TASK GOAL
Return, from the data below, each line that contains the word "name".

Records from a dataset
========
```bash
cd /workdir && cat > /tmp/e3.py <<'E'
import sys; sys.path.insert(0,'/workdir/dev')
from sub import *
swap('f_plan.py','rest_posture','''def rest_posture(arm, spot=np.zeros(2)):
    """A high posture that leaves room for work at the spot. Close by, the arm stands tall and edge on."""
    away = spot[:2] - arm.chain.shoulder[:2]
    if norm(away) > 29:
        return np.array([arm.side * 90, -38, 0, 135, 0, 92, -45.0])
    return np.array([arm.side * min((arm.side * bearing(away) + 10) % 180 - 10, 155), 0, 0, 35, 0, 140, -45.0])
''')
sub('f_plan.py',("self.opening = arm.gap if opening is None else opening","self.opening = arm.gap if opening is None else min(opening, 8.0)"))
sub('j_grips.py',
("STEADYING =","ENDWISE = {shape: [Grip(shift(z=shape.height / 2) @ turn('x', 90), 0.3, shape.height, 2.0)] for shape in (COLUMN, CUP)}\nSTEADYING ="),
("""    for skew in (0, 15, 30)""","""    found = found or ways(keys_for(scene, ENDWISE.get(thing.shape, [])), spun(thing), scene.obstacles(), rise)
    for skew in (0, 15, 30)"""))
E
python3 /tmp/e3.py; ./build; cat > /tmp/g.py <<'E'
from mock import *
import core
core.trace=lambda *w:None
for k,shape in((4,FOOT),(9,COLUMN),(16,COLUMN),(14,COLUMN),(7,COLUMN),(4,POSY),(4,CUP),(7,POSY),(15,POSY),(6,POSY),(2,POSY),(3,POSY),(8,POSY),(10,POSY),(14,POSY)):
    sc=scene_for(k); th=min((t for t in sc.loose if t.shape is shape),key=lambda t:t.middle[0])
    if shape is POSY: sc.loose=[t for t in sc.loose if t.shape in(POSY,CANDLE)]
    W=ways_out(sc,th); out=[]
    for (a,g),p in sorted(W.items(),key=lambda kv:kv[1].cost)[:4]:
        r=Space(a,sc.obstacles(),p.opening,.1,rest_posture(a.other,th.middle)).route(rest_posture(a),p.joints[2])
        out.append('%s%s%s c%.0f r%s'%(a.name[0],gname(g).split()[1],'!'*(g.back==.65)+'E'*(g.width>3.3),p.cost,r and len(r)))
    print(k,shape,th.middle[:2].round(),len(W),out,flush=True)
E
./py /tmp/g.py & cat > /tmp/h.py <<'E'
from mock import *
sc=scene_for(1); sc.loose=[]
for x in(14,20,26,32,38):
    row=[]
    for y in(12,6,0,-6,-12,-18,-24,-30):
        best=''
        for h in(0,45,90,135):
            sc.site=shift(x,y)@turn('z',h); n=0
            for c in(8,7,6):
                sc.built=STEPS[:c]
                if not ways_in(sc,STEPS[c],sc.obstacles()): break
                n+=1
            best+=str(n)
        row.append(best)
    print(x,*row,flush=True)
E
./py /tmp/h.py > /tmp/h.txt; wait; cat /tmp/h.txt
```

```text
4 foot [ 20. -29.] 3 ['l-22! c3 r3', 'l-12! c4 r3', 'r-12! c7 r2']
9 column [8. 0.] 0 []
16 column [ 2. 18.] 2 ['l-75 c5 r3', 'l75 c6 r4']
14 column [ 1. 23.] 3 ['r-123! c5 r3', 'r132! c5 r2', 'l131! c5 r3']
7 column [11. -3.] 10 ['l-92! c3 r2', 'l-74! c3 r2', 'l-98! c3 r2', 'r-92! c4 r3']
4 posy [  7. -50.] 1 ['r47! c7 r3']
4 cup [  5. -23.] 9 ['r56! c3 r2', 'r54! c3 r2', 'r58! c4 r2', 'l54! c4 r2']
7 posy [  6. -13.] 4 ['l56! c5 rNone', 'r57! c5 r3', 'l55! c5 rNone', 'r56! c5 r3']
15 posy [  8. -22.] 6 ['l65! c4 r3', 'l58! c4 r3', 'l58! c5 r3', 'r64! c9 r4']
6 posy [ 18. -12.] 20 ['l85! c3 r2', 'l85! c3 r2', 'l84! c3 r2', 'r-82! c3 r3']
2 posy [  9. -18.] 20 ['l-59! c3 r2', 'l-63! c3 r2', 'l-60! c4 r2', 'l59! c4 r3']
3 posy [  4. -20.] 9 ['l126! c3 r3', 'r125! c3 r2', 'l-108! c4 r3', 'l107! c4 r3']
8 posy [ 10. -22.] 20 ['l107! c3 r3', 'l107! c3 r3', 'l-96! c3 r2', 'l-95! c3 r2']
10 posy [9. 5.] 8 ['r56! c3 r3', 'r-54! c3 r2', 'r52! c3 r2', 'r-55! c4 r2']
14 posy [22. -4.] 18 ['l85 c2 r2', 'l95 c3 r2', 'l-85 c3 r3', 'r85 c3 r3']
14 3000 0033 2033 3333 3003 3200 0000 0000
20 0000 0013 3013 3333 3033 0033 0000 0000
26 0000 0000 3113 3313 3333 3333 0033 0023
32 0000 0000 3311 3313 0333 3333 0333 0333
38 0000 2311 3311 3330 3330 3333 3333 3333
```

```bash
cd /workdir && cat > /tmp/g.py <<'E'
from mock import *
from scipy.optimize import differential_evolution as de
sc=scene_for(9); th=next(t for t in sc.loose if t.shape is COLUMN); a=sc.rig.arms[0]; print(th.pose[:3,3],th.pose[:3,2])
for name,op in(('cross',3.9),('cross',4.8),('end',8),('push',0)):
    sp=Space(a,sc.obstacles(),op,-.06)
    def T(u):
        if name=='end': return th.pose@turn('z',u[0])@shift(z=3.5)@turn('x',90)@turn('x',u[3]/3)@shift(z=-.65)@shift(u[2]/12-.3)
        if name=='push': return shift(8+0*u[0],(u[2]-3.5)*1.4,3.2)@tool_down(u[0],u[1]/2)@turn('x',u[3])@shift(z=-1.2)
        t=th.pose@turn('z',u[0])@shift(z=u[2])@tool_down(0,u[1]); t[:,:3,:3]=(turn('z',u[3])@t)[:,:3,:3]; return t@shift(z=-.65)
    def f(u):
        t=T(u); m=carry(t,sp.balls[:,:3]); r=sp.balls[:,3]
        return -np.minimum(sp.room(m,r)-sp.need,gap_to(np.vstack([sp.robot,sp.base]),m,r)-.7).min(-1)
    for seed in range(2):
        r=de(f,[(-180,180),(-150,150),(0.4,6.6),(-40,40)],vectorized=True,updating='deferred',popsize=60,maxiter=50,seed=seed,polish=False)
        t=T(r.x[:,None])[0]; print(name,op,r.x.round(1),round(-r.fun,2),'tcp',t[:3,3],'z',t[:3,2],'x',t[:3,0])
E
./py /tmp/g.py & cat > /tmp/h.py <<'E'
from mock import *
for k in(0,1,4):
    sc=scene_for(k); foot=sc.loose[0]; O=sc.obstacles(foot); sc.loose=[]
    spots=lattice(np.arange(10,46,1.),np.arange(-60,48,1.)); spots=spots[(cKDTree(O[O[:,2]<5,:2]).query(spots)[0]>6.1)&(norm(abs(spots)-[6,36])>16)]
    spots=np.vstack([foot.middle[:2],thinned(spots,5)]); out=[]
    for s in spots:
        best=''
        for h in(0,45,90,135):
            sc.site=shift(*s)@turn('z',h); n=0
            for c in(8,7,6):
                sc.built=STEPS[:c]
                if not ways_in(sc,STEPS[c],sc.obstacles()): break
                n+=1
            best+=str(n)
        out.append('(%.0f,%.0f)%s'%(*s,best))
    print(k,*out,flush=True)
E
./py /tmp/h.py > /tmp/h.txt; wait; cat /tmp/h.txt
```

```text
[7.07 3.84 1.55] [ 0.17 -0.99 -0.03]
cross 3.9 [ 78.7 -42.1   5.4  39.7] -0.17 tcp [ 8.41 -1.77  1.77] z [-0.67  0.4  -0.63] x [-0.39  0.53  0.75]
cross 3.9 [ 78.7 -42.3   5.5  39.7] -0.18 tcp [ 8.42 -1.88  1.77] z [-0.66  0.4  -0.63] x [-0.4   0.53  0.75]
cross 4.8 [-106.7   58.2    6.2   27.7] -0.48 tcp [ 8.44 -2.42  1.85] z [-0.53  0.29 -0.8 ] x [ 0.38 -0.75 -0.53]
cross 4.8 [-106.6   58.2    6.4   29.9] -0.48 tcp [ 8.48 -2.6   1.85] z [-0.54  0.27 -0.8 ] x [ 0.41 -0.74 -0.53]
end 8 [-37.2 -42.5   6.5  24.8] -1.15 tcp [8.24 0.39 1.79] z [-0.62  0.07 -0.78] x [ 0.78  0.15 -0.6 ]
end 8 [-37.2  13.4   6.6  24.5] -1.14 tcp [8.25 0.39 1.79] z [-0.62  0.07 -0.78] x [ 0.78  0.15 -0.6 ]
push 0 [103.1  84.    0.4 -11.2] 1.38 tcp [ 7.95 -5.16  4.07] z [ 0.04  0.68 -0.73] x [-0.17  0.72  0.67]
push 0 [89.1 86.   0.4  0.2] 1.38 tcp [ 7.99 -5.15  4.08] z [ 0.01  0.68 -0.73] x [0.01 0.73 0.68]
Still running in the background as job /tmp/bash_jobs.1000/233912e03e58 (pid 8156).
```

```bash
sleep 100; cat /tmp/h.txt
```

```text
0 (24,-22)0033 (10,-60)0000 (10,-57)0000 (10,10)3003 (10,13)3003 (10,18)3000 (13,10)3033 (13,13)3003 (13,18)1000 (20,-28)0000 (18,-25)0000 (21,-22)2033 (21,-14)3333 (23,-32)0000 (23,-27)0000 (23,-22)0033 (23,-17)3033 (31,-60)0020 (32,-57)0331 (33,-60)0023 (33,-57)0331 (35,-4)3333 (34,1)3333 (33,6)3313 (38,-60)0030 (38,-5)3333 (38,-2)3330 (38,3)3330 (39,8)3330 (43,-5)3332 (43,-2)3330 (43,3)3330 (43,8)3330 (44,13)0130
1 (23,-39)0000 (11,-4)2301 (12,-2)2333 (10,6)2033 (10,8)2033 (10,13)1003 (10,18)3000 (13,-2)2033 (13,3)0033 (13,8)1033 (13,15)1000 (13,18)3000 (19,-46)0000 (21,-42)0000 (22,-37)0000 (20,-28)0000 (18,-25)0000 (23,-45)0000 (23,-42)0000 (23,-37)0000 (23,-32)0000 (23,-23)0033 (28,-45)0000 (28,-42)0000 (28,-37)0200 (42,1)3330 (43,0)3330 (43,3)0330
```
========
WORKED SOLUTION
        out.append('%s%s%s c%.0f r%s'%(a.name[0],gname(g).split()[1],'!'*(g.back==.65)+'E'*(g.width>3.3),p.cost,r and len(r)))
for name,op in(('cross',3.9),('cross',4.8),('end',8),('push',0)):
        if name=='end': return th.pose@turn('z',u[0])@shift(z=3.5)@turn('x',90)@turn('x',u[3]/3)@shift(z=-.65)@shift(u[2]/12-.3)
        if name=='push': return shift(8+0*u[0],(u[2]-3.5)*1.4,3.2)@tool_down(u[0],u[1]/2)@turn('x',u[3])@shift(z=-1.2)
        t=T(r.x[:,None])[0]; print(name,op,r.x.round(1),round(-r.fun,2),'tcp',t[:3,3],'z',t[:3,2],'x',t[:3,0])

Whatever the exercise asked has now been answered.